One interesting thing I learnt at this meeting on Saturday is a small but significant change to ballot papers.
Previously if you were know as something different to your official name it would appear on the ballot paper as (for example)
Anthony Wedgewood-Benn
commonly known as Tony Benn
But now it will only show what you are commonly known as. I guess this is handy for anyone who has an embarrassing real name that nobody else knows, so that all the neighbours come up after polling day and say “I always assumed Al was short for Alan and not Algernon!”
My mind wandered a bit. Presumably someone like Sting could now appear on the ballot paper as just “Sting” but I do wonder how far it can go. What counts as ‘being know as”?
So I got to thinking about people who have become reasonably well-known through blogging. Would it be possible for Paul Staines, for example, to go on a ballot paper as just “Guido Fawkes“? Wouldn’t it be great to get in a polling booth and be faced with the chance to vote for someone just called Pootergeek or Recess Monkey?
Next time he is up for election I think Kerron should take the plunge and actually have “The voice of the delectable left” on the paper instead of his name.

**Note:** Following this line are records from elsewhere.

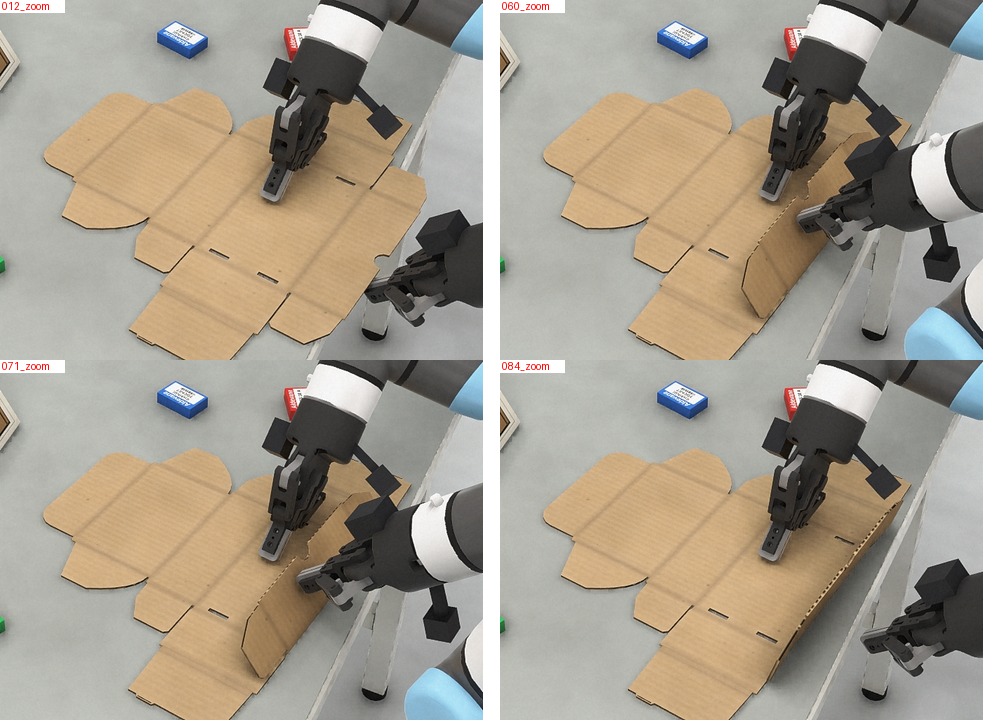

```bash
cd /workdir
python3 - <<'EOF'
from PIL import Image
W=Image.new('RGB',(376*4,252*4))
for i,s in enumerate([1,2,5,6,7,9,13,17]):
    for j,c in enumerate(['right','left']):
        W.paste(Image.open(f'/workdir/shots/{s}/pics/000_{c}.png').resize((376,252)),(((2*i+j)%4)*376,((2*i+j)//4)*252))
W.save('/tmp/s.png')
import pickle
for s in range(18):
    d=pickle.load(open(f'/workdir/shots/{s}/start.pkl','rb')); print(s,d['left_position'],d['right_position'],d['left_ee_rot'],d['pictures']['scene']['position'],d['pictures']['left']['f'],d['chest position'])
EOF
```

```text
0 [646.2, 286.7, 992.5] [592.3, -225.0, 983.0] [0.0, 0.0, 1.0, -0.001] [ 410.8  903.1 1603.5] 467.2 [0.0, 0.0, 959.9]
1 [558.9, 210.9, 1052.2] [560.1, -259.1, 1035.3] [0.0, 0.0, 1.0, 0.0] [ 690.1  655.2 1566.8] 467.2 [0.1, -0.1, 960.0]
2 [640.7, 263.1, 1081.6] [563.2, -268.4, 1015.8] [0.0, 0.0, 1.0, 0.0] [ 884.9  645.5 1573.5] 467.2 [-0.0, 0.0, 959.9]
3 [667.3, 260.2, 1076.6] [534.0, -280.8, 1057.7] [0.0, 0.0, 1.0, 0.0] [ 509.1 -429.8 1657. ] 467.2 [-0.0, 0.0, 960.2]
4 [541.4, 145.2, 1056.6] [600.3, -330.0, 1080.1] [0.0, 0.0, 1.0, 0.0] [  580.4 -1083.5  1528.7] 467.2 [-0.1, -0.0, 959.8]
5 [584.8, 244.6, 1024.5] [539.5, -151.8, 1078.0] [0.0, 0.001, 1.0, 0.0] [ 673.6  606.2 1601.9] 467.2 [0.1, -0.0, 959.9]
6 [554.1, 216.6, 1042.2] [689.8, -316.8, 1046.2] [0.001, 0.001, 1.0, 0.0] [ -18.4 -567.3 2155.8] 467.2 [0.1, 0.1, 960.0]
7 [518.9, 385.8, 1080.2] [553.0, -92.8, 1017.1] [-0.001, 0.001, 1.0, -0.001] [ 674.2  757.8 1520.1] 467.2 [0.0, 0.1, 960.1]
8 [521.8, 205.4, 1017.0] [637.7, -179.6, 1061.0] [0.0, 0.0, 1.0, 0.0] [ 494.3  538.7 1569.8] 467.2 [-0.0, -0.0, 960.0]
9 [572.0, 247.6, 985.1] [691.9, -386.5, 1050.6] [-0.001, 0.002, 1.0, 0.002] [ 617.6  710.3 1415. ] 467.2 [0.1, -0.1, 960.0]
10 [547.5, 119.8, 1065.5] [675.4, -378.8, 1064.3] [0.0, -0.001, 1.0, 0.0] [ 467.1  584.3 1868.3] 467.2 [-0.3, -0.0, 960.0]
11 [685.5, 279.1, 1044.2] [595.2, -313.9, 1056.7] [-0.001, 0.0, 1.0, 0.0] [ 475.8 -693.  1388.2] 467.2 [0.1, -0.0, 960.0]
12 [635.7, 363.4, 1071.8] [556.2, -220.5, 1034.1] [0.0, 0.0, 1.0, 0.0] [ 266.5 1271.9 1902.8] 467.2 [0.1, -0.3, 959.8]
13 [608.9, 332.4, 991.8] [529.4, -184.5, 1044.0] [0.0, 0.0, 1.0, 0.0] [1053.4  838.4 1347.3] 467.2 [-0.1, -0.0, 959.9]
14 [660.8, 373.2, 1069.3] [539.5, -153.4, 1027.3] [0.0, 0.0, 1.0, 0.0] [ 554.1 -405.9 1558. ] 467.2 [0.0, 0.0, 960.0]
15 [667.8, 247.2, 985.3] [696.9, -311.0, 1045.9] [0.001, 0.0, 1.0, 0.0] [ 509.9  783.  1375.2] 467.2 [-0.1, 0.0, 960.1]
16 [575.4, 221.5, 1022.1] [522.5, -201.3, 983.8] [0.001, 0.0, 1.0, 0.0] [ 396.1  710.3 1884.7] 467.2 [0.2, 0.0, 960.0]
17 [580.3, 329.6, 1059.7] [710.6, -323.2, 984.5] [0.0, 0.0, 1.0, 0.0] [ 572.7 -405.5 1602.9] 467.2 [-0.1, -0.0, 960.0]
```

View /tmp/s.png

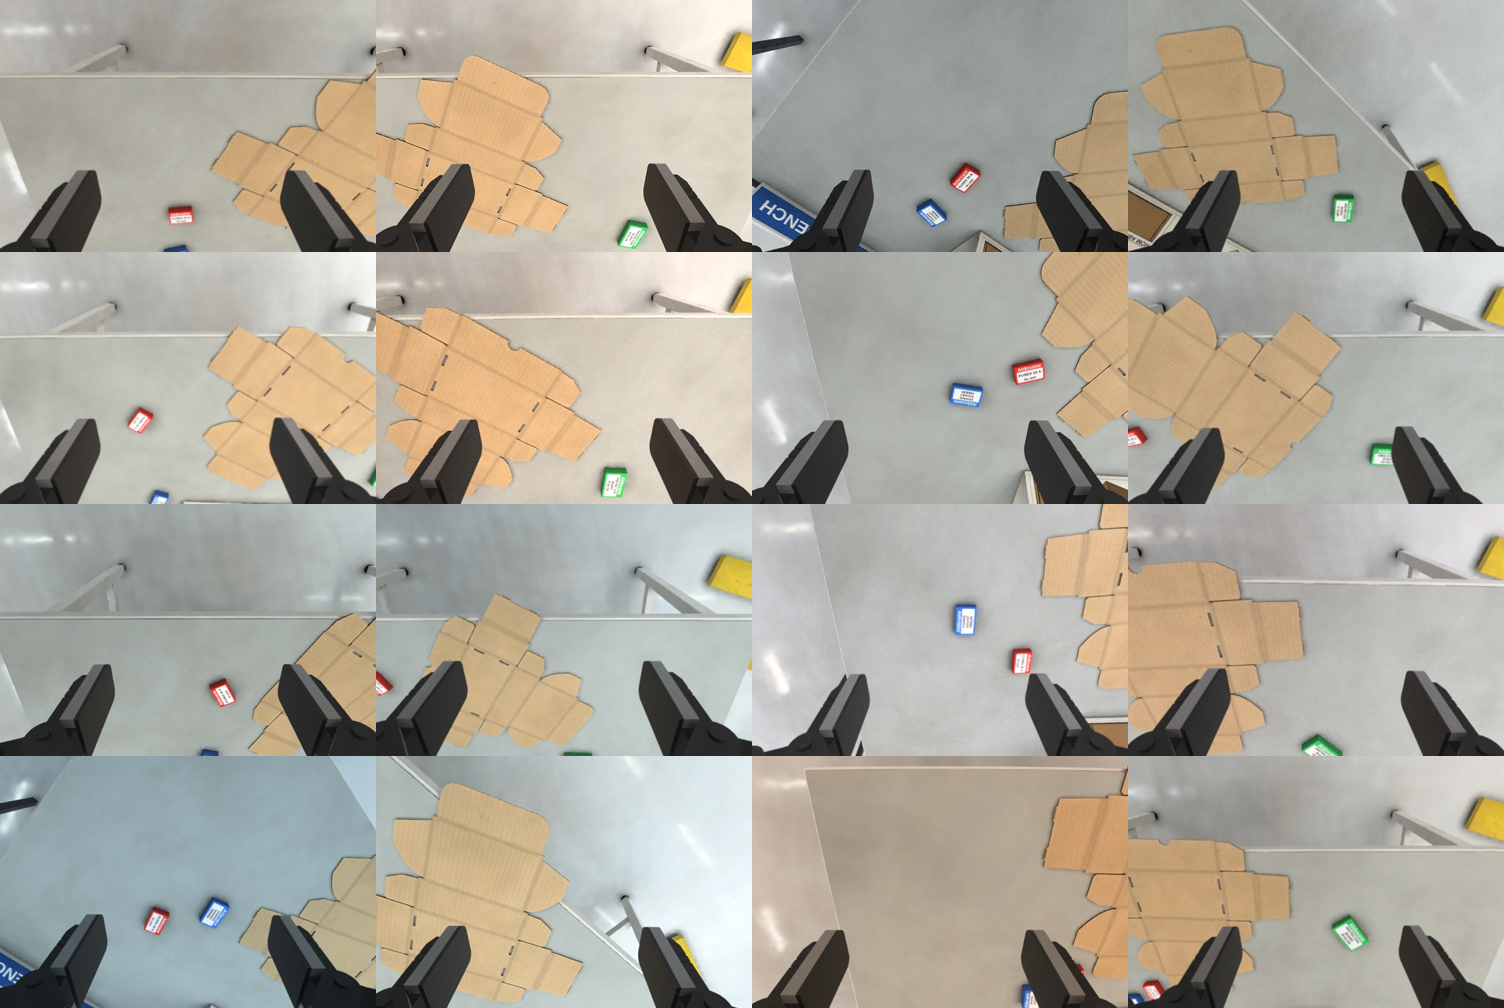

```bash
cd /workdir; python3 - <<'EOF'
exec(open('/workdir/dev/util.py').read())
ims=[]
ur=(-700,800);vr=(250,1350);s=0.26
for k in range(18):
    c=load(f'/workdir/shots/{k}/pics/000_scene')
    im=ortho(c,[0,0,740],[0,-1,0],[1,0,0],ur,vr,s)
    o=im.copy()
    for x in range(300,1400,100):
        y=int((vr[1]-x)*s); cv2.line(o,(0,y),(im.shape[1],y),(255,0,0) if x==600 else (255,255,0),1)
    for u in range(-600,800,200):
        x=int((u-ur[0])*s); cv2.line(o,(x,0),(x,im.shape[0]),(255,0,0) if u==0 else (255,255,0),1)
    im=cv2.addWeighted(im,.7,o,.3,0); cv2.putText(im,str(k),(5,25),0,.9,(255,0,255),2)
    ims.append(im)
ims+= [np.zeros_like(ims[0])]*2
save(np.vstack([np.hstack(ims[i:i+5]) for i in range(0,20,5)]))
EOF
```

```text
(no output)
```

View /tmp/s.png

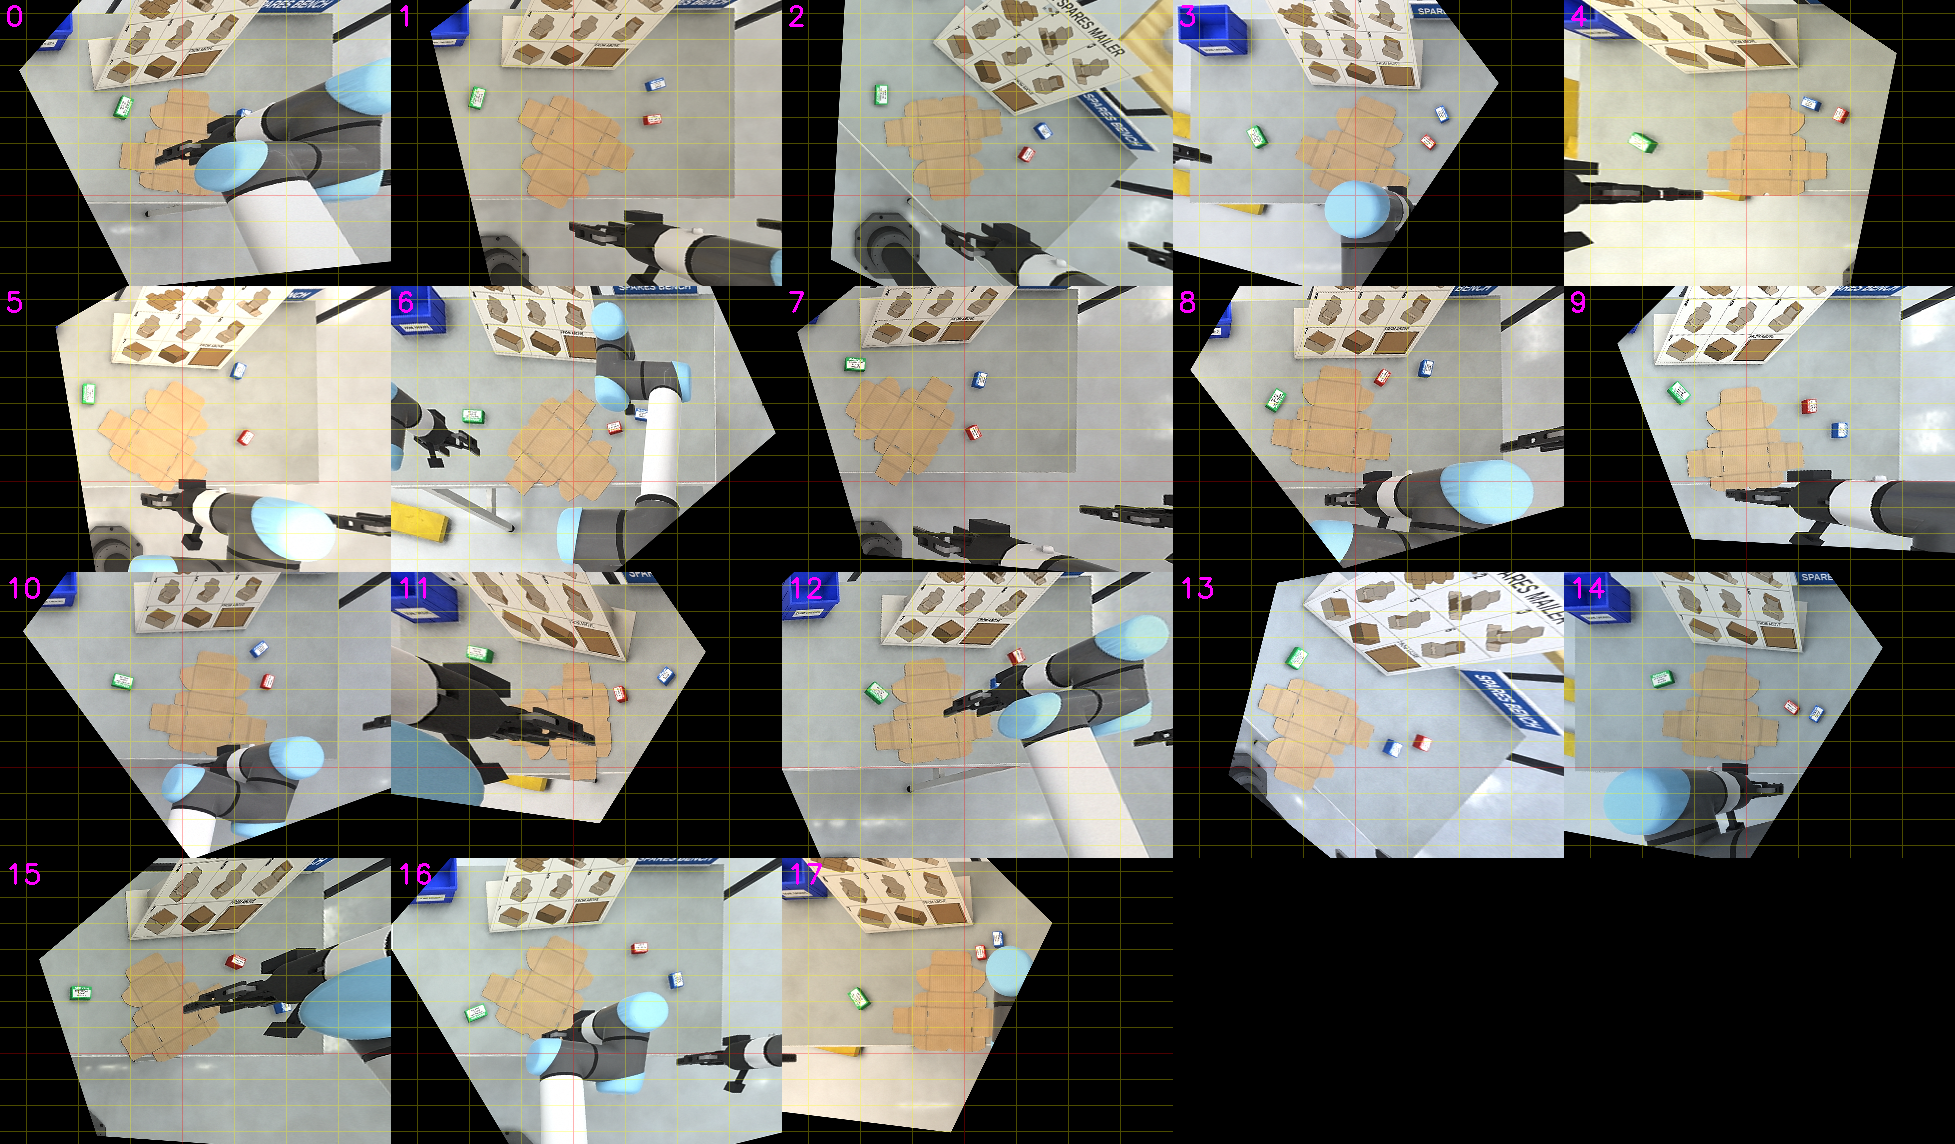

Gordon Seekings // Mar 26, 2007 at 12:40 pm
I think there is a great deal of amusement to be had from this even under the old rules. A Councillor aquaintance of mine in Pendle is reputed to have given his name at the last election he stood in as Tony Greaves – and then gave the “commonly known as” name as the Lord Greaves of Winewall in the County of Lancashire…… That to me is a whole new definition of common!
Skuds // Mar 26, 2007 at 11:35 pm
its a whole new definition of ‘amusement’ too!